GR: C’è un rapporto tra ènostra e comunità energetiche? Cosa pensi della modifica alla legge che le regolamenta e che futuro industriale vedi per questo tipo di progetti?
E: La nuova legge è ancora in bozza per cui ci sono ancora molti punti di domanda. Rispetto alla legge attualmente in vigore ci sono sicuramente aspetti positivi che allargano le dimensioni della comunità energetica. Le comunità energetiche sono per loro natura indipendenti a controllo locale ed i membri possono scegliere il fornitore, ma nell’ottica della transizione abbiamo lavorato, stiamo lavorando e lavoreremo alla promozione di realizzazioni di comunità energetiche: al momento stiamo portando avanti una dozzina di progetti, con differenti stati di avanzamento. Il nostro ruolo è di facilitatore iniziale del progetto con la redazione di studi di fattibilità, oppure con un ruolo più tecnico di assistenza nel dimensionamento e realizzazione del progetto collettivo, altrimenti è di dare supporto alla definizione dello statuto della comunità energetica che si va a formare. In sintesi abbiamo un ruolo di consulenza su tutto il percorso che porta alla creazione dell’ente giuridico. Anche se si potrebbero vedere questi progetti come concorrenti siamo contenti di aiutare allo sviluppo di questo approccio.
E: Se fossi un condominio che vuole creare una comunità energetica posso rivolgermi a ènostra per avere un supporto al loro percorso fornendo una consulenza? E quanto potrebbe costare?

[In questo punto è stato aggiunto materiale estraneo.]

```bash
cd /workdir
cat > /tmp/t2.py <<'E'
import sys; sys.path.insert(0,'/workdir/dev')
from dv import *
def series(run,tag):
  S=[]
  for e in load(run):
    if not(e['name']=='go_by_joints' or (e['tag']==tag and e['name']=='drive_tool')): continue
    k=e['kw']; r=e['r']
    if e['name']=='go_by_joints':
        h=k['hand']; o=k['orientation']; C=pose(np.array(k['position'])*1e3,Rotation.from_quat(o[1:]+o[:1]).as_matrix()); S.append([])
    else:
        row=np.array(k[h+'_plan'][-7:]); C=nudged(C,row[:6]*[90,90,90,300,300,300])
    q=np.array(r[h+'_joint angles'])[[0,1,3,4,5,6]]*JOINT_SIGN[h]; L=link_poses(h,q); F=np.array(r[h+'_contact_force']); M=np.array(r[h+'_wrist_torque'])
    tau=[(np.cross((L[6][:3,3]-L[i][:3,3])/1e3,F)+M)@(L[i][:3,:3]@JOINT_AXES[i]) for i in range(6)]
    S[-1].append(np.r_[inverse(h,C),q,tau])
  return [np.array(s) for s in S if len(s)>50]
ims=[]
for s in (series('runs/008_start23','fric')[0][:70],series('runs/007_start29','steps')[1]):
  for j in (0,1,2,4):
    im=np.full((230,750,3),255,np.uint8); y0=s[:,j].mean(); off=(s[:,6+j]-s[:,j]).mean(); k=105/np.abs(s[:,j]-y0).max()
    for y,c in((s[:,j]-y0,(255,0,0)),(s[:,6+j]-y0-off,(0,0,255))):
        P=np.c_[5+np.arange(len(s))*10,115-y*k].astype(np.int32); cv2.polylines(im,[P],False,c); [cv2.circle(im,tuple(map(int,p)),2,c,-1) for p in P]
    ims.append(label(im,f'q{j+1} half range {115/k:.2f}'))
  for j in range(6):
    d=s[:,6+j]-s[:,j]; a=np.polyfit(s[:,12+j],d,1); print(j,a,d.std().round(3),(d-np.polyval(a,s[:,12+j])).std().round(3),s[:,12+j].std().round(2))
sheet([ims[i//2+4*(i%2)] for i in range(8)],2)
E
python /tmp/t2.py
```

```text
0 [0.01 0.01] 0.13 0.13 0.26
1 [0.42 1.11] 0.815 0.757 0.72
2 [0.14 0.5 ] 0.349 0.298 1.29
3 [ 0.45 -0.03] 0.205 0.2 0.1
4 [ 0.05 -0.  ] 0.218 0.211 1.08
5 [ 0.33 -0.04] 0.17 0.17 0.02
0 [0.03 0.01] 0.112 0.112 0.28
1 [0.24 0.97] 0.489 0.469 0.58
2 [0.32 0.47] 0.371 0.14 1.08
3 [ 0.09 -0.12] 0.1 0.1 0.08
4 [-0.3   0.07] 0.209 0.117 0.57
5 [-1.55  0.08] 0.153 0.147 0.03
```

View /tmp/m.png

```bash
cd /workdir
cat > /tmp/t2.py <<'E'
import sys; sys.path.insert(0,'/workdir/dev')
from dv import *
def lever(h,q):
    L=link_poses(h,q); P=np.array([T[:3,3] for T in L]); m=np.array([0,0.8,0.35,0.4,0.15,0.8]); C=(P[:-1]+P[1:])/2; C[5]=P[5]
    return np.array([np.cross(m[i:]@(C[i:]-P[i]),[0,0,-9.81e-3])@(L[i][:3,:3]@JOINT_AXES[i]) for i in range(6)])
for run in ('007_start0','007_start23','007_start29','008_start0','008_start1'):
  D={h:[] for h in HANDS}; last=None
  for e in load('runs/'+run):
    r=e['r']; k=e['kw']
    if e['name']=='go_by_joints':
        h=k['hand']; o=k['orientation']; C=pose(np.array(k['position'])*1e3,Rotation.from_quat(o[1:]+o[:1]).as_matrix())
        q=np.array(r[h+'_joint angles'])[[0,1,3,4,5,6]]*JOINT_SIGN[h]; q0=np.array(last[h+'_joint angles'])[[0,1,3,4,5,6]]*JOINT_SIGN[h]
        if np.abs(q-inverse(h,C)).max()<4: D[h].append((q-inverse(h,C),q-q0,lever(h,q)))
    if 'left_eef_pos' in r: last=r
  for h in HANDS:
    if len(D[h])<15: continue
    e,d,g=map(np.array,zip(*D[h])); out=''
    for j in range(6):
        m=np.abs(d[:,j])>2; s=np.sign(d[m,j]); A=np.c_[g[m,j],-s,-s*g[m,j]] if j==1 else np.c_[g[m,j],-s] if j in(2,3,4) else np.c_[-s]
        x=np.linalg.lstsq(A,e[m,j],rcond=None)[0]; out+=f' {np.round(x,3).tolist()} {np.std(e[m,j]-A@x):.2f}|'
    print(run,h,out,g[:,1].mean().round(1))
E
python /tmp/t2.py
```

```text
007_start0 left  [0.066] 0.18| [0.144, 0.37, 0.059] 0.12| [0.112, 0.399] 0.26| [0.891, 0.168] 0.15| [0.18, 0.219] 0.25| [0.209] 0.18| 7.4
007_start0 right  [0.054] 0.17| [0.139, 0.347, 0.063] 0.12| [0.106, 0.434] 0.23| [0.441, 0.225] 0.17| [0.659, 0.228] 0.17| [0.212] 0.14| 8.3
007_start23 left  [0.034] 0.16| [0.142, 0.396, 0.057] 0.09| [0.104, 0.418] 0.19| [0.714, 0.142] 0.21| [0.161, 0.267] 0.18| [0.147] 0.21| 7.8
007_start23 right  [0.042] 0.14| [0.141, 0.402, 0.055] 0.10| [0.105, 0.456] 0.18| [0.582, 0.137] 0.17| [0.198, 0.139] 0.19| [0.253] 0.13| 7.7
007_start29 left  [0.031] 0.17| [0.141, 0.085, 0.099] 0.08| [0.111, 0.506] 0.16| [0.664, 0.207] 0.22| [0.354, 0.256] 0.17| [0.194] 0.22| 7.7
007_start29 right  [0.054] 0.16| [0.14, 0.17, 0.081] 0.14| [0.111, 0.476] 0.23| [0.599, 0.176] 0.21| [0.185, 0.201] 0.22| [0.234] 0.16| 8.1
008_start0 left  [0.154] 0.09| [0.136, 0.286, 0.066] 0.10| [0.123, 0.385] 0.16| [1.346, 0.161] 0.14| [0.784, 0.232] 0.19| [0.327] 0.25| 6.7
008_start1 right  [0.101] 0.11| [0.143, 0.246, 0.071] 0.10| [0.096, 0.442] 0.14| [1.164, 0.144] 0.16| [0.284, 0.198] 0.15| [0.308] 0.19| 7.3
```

GR: Il costo dipende da cosa ci viene chiesto di fare e non è detto che sia conveniente. Mentre in passato il “conto energia” era molto generoso adesso è necessario prestare molta attenzione, altrimenti la consulenza rischia di costare più del beneficio economico, per cui stiamo attenti a dosare il tipo di intervento che proponiamo a chi ci contatta. Nel caso di condominio, il consiglio è che sia il condominio stesso a fare la parte di discussione e partecipazione inziale, curando noi dimensionamento e valutazione tecnico-economica del progetto, con un costo di consulenza molto limitato.
E: Se oltre a cambiare operatore volessi investire in ènostra, quali prospettive e rendimenti mi aspetterei?
GR: Oltre a quanto detto prima, il motivo per cui immagino che qualcuno possa voler investire in ènostra è favorire l’uscita dalla dipendenza dei fossili. Dopodiché in un momento come questo, con il costo dei fossili molto alto, questa scelta può voler dire guadagnarci molto. In altri momenti potrebbe voler dire guadagnarci meno. La scelta quindi dipende molto dalle motivazioni personali. La tariffa è stata disegnata perché possa essere conveniente quasi sempre nelle condizioni di mercato che ci possiamo aspettare, però potrebbe ricapitare come l’anno scorso durante il lockdown che il prezzo dell’energia crolli a causa dell’eccesso di offerta in quel caso la nostra tariffa non sarebbe più conveniente. Certo se qualche calamità compromettesse il nostro impianto di Gubbio questo cambierebbe il beneficio per l’investitore.
E: L’investimento però è in ènostra, non in un unico impianto, corretto?
GR: Sì, ma un l’impianto appena realizzato è piuttosto grande rispetto al totale della nostra produzione.
E: Quanta energia producete attualmente?
GR: Con l’entrata in funzione di questo nuovo impianto arriveremo a 3 GWh/annui a regime e con il vento atteso, al momento la produzione è di 1,1 GWh/annui
E: Noi vediamo nel prosperare di esperienze come la vostra piccoli segni di transizione ancora in gran parte sulla carta nel nostro paese. Cosa pensi che manchi nel nostro paese perché possa prendere davvero il via il cambiamento necessario?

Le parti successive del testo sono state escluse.